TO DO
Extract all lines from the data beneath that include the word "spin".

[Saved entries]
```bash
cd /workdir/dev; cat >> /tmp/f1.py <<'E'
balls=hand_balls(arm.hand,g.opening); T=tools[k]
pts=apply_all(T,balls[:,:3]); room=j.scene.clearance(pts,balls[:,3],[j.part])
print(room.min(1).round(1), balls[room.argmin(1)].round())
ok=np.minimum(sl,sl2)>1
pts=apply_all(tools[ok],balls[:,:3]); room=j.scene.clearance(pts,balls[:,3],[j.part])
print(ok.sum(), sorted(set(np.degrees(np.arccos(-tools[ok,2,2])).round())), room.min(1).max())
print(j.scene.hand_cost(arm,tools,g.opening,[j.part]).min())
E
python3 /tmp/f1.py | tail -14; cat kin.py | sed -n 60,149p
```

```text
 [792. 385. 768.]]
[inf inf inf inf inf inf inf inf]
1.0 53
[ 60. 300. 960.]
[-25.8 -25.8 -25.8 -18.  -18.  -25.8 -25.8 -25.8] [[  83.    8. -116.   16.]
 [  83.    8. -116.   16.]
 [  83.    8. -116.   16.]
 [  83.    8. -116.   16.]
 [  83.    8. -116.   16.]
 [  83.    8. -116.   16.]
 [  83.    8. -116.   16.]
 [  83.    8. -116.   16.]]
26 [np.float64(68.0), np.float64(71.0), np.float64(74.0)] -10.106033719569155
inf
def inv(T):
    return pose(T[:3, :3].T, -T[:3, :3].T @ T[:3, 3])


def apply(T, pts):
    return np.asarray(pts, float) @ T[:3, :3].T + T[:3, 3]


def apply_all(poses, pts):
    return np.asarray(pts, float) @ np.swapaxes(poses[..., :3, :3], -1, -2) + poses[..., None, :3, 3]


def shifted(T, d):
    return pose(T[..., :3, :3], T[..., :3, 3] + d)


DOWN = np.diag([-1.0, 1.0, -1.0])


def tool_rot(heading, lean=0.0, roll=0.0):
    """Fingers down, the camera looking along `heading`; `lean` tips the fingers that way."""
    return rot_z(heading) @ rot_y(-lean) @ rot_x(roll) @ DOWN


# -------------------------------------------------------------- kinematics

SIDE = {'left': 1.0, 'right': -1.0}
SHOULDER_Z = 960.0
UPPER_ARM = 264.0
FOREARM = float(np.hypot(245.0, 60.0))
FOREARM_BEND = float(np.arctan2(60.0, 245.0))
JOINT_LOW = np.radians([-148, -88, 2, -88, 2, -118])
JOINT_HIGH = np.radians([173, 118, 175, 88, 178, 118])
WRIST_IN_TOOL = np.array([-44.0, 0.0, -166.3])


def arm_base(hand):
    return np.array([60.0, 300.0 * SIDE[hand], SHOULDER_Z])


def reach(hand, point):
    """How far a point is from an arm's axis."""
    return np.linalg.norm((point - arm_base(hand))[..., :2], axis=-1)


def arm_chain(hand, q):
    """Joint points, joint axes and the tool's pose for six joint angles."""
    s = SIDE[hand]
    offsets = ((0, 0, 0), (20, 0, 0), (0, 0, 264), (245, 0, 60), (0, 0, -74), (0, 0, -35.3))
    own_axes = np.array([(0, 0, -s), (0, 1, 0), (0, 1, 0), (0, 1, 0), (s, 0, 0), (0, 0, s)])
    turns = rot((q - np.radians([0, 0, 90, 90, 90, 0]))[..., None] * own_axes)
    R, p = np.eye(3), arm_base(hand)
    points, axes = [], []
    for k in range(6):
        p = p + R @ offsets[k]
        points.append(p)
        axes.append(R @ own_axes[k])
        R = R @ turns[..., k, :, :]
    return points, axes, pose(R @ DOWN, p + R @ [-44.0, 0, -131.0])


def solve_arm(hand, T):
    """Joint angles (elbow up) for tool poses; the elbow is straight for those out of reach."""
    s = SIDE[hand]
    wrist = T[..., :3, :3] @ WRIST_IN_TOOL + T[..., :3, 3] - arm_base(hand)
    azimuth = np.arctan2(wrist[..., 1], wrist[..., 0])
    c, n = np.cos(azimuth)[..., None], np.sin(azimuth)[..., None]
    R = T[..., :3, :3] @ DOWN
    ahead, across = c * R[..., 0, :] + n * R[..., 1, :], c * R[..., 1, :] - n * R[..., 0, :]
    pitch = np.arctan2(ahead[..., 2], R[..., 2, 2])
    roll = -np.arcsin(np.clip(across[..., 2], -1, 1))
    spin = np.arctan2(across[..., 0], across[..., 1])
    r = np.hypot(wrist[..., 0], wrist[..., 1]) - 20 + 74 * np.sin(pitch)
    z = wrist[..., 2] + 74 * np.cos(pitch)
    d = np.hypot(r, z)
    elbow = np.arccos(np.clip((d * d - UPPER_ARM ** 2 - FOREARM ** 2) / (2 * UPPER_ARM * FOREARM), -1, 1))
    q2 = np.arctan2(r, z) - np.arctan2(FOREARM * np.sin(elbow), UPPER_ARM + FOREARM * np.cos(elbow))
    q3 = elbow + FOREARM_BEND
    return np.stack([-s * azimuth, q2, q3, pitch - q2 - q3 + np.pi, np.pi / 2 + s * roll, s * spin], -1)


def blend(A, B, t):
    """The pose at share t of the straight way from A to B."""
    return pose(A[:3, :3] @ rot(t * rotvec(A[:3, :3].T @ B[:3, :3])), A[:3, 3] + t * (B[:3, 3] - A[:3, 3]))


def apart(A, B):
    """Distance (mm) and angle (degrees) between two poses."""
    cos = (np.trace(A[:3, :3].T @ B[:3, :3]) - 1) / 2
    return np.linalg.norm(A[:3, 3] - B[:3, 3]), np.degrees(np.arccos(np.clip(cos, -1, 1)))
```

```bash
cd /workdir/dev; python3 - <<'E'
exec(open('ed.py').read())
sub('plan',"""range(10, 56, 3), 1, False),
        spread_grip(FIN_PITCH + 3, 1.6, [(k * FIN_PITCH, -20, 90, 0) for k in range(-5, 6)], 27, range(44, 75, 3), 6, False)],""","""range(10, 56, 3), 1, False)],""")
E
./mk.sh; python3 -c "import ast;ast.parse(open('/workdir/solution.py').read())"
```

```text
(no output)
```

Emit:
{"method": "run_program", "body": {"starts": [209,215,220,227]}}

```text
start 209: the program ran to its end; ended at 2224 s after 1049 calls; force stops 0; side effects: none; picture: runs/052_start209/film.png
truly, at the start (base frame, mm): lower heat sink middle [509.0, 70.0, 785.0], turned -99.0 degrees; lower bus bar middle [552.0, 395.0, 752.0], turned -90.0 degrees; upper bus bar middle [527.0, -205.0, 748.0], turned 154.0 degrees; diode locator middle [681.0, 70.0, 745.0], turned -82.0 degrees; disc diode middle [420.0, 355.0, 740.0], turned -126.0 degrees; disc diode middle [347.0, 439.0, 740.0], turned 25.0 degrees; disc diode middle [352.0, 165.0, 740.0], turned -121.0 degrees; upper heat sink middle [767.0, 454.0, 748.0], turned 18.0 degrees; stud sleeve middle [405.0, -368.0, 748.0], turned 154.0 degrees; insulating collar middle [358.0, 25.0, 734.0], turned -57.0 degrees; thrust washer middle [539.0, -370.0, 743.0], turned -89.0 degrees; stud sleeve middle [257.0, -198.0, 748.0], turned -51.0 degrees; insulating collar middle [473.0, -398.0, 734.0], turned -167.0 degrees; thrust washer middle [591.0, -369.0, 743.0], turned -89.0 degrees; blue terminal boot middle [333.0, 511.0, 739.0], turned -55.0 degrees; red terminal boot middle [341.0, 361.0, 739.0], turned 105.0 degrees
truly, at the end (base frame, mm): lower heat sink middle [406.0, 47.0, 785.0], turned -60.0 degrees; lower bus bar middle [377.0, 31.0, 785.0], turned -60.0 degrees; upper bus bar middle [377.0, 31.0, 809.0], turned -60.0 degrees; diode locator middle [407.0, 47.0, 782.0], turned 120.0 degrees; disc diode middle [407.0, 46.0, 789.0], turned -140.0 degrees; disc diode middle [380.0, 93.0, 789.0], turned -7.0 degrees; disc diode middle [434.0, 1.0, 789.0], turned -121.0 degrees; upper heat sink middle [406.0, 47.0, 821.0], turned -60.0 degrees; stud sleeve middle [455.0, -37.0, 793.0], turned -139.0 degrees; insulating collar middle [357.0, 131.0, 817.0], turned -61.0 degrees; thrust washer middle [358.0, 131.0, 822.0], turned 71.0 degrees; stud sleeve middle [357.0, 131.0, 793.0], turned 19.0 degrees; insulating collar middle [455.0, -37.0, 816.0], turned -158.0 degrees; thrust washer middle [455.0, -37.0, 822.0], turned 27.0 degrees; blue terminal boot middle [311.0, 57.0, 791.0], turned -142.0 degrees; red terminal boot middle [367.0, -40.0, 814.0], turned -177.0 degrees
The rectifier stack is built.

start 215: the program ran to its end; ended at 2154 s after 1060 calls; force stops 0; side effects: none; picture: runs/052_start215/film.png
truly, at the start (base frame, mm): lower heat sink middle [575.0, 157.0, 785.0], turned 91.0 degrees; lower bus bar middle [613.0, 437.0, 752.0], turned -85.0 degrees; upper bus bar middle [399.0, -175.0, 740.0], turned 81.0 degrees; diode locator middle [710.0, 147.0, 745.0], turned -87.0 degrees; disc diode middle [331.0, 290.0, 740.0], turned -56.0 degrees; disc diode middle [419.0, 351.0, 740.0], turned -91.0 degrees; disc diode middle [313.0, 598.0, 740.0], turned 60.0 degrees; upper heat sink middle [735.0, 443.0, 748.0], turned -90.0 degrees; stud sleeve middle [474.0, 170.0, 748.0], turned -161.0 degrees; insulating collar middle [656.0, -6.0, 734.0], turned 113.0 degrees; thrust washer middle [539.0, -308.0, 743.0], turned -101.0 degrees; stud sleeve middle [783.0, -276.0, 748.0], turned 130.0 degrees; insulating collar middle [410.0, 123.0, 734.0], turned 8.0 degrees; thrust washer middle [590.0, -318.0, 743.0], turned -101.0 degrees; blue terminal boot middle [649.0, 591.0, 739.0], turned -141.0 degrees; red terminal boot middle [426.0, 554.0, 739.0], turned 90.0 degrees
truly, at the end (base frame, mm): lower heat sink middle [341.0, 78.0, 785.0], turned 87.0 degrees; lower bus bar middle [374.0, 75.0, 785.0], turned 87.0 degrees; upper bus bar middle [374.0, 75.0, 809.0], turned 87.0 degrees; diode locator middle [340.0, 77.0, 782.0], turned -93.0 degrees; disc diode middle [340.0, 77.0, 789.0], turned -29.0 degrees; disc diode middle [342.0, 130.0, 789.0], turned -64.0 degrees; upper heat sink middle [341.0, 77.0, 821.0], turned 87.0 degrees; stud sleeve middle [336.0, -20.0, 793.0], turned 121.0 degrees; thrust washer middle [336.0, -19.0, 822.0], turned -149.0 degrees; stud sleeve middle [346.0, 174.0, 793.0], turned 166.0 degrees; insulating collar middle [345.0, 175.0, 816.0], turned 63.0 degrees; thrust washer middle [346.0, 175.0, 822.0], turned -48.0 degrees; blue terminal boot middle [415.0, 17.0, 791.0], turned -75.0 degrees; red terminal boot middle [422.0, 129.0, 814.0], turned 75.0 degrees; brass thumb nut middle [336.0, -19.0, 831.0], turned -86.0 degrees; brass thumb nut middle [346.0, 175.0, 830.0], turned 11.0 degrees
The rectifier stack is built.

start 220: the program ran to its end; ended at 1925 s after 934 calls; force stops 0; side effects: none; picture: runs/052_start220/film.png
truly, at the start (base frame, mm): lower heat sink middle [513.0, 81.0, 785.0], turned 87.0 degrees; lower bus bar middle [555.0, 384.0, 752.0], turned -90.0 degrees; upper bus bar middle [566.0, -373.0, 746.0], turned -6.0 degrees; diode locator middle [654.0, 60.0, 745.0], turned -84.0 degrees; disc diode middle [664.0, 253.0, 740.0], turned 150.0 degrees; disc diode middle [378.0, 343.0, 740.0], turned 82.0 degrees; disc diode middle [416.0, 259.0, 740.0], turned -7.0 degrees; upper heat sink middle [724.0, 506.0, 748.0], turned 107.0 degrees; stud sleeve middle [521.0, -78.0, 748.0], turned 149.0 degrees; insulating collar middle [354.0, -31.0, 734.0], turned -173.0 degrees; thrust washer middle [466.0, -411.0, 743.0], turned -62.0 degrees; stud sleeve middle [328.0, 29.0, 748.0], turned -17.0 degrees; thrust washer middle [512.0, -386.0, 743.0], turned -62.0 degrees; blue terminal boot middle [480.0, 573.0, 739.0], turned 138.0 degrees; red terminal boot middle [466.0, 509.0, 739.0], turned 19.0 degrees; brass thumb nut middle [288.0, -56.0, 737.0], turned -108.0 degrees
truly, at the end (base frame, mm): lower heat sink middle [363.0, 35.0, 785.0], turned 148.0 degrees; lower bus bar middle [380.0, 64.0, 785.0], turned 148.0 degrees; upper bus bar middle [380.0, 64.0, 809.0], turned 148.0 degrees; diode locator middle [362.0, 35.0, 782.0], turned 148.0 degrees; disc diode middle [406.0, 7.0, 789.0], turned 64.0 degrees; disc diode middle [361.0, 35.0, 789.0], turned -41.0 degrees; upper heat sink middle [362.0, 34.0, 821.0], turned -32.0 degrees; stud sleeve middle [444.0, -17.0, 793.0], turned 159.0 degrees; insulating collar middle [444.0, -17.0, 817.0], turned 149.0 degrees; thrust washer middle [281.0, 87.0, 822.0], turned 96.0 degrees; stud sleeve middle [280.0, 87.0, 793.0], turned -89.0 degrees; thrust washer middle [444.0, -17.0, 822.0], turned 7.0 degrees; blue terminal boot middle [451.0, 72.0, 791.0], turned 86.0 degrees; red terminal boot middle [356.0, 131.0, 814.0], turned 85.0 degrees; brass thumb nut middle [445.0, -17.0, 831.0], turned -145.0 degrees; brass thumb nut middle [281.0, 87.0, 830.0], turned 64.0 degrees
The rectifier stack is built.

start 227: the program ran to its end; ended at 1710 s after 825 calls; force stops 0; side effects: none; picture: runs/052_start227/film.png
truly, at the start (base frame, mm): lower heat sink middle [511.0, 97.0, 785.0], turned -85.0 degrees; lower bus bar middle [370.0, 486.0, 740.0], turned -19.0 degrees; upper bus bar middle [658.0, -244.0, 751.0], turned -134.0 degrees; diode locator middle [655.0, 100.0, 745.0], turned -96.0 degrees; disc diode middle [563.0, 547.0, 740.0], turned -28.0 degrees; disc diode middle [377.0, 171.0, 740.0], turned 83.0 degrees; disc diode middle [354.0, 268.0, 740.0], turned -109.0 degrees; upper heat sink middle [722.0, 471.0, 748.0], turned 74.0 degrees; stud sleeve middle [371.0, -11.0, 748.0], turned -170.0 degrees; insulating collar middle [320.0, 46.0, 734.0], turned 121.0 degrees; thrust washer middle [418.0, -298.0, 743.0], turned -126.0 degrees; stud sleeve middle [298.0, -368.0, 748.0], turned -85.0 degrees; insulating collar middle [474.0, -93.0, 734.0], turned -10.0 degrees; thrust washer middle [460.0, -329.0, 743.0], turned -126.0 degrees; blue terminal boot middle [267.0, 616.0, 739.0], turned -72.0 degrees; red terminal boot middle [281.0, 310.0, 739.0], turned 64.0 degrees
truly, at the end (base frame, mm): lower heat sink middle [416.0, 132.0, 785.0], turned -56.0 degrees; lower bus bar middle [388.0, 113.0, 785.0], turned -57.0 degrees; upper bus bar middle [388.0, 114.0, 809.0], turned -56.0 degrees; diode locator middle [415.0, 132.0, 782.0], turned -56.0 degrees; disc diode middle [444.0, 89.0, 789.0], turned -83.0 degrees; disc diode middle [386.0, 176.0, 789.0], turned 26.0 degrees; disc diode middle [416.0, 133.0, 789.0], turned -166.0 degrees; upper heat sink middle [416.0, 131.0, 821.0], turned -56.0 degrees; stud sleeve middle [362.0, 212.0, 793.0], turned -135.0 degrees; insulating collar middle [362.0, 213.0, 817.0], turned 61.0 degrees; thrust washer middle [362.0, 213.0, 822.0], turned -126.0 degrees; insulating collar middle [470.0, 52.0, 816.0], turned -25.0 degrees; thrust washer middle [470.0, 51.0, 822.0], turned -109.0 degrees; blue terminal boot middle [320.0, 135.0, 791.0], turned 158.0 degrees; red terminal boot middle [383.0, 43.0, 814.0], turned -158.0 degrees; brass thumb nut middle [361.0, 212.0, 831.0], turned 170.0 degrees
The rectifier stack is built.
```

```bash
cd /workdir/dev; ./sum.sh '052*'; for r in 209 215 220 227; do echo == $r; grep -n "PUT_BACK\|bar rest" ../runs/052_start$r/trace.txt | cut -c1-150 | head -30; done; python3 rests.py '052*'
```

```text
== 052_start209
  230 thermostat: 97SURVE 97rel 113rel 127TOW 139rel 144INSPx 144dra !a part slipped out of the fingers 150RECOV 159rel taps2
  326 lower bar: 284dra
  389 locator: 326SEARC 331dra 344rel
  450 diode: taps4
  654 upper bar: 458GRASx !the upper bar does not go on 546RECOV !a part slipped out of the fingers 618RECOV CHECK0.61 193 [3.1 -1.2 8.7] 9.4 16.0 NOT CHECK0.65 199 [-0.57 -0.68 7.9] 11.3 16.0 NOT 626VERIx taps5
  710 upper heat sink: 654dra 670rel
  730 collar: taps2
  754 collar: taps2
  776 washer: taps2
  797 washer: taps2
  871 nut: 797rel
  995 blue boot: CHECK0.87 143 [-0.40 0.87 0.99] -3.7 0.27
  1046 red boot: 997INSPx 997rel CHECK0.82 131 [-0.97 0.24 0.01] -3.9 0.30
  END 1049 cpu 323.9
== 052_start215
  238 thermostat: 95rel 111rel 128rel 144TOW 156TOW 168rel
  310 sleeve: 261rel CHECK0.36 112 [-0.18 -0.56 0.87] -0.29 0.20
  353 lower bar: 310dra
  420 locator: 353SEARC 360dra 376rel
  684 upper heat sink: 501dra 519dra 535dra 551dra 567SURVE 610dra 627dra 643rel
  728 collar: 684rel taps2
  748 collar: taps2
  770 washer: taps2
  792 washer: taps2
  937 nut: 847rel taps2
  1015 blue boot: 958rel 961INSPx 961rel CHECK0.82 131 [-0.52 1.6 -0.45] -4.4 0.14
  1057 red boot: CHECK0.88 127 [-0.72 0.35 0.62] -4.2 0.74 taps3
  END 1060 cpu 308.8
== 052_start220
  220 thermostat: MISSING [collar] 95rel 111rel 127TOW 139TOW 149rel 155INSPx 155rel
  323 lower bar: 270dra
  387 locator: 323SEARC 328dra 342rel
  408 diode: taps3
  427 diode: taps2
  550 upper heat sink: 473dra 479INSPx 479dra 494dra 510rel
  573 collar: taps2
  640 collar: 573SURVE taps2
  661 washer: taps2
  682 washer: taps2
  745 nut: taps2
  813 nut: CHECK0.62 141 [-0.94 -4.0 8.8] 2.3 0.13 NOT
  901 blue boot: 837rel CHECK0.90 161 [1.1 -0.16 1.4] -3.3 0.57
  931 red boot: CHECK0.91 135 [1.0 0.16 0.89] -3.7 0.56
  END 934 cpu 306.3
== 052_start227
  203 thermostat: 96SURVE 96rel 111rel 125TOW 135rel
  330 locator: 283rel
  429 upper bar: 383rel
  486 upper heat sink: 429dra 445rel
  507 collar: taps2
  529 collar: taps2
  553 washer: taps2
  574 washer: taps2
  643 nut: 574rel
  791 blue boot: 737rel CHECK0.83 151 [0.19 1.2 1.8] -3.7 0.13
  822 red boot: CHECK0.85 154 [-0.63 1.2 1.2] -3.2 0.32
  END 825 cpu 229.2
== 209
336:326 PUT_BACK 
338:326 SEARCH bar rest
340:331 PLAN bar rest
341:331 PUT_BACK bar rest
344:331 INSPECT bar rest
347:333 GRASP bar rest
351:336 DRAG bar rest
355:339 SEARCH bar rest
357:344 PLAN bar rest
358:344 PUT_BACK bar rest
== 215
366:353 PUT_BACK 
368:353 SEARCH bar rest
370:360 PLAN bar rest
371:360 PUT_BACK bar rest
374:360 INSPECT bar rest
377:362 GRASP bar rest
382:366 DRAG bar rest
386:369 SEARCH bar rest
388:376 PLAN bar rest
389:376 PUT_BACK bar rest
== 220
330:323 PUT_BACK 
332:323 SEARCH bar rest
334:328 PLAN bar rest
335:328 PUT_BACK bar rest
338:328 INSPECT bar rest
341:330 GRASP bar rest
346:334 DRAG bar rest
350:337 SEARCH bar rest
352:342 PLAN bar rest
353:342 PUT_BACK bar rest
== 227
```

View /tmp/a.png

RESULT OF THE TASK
    spin = np.arctan2(across[..., 0], across[..., 1])
    return np.stack([-s * azimuth, q2, q3, pitch - q2 - q3 + np.pi, np.pi / 2 + s * roll, s * spin], -1)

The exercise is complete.